Of course that means today’s edge, will be tomorrow’s table stakes.

See also:  The hard thing about finding easy things

Cialdini’s Law of Data Smog

In the classic book Influence, Robert Cialdini outlines six principles(reciprocation, liking, social proof, authority, scarcity and consistency) that represent psychological universals in persuasion. In general, all these persuasive techniques exploit people’s heuristics. The proliferation of information in this digital age means people need to rely more on heuristics than ever before. This has broad and deep consequences.

Because technology can evolve much faster than we can, our natural capacity to process information is likely to be increasingly inadequate to handle the surfeit of change, choice, and challenge that is characteristic of modern life. More and more frequently we will find ourselves in the position of the lower animals, – with a mental apparatus that is unequipped to deal thoroughly with the intricacy and richness of the outside environment. “ ­ Influence

One of the thirteen laws of Data Smog outlined by David Shena is Cialdini’s Law: Though culture moves much more swiftly than evolution, it cannot change the pace of evolution. This of course leads to a dangerous situation, where the unwary can be tricked into making dumb decisions. Worse yet are the broader societal consequences.

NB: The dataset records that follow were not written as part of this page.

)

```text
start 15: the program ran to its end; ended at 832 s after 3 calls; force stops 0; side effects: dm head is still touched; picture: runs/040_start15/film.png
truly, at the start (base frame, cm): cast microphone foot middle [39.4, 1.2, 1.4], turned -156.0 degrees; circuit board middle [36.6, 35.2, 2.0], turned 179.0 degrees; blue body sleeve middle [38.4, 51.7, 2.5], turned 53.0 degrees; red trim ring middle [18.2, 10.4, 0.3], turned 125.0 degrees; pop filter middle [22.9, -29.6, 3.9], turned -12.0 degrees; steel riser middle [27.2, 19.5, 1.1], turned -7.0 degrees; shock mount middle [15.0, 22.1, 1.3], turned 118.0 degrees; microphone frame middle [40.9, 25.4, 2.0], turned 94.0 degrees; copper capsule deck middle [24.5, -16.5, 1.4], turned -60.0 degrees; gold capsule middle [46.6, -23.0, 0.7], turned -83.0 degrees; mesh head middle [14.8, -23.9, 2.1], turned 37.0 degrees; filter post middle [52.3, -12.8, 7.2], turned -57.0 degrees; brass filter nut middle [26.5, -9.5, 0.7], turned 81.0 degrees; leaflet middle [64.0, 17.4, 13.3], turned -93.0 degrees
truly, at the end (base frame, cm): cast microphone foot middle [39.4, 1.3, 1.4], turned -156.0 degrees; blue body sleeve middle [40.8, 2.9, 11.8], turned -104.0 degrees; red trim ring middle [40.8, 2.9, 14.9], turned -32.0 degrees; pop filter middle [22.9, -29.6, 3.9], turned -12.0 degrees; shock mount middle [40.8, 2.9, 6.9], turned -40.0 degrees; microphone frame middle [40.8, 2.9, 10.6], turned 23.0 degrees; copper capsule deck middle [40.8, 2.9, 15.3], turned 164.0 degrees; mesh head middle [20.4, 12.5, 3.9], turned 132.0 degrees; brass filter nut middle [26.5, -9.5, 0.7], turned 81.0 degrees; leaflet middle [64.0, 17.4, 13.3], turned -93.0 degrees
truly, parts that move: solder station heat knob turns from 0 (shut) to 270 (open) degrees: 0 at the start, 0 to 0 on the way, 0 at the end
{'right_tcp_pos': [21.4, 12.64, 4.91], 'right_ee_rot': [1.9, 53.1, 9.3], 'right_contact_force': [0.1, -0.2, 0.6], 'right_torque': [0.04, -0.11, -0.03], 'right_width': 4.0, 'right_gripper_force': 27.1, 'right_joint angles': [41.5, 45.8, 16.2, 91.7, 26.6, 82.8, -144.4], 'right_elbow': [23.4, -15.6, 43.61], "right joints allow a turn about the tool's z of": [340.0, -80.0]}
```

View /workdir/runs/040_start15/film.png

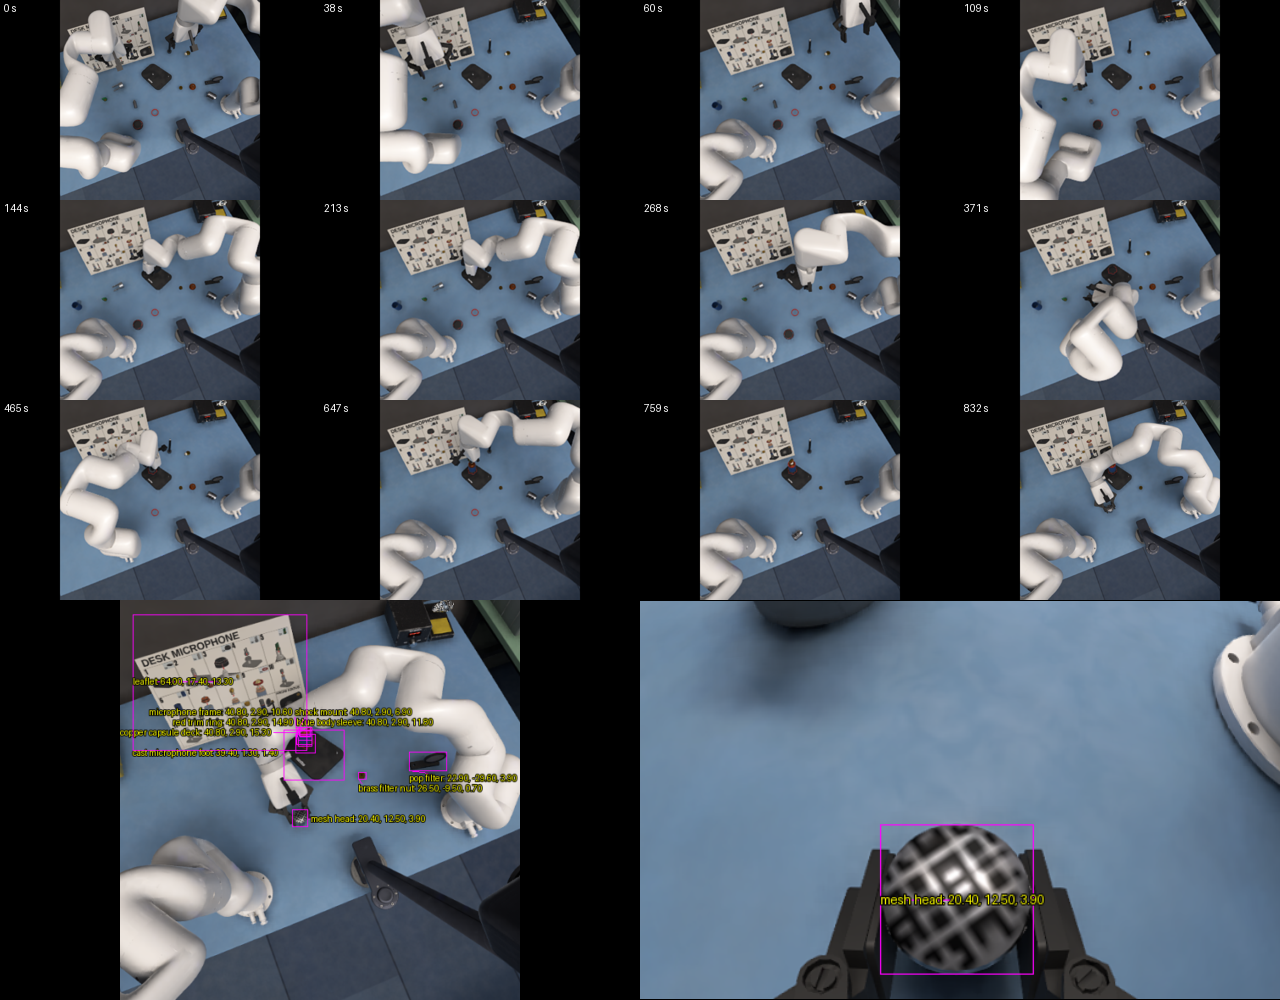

In the electronic age, a good lie well-told can zip around th world and back in a matter of seconds while the truth is trapped, buried under a filing cabinet full of statistics.”Data Smog

Cialdini’s follow up book, Pre-Suasion discusses how persuasiveness can be enhanced by carefully crafting what is done and said before making a request. Information overload also makes people more susceptible to the “presuasive“ techniques:

“…(1)what is more accessible in the mind becomes more probable in action, and (2)accessibility is influenced by the informational cues around us, and our raw associations to them….

In addition to its time-challenged character, other aspects of modern life undermine our ability (and motivation) to think in a fully reasoned way about even important decisions. The sheer amount of information today can be overwhelming- its complexity befuddling, its relentlessness depleting, its range distracting, and its prospects agitating. Couple those culprits with with the concentration-disrupting alerts of devices nearly everyone now carries to deliver that input, and careful assessments role as a ready decision-making corrective becomes sorely diminished. Thus a communicator who channels attention to a particular concept in order to heighten audience receptivity to a forthcoming message- via the focus-based, automatic, crudely associative mechanisms of pre-suasion- won’t have to worry much about the tactics being defeated by deliberation. The calvary of deep analysis will rarely arrive to reverse the outcome because it will rarely be summoned.”Pre-Suasion

Summon the calvalry of deep analysis

What can one do about this?” Hueristics are necessary to function in the modern world, but they must be examined from time to time. The calvary of deep analysis must be summoned for big decisions. Cialdini also recommends forceful counters assault. Recognize the tricks being employed are often enough to blunt their force, but in other cases it may be necessary to aggressively fight against the tricks. These books are a great place to start.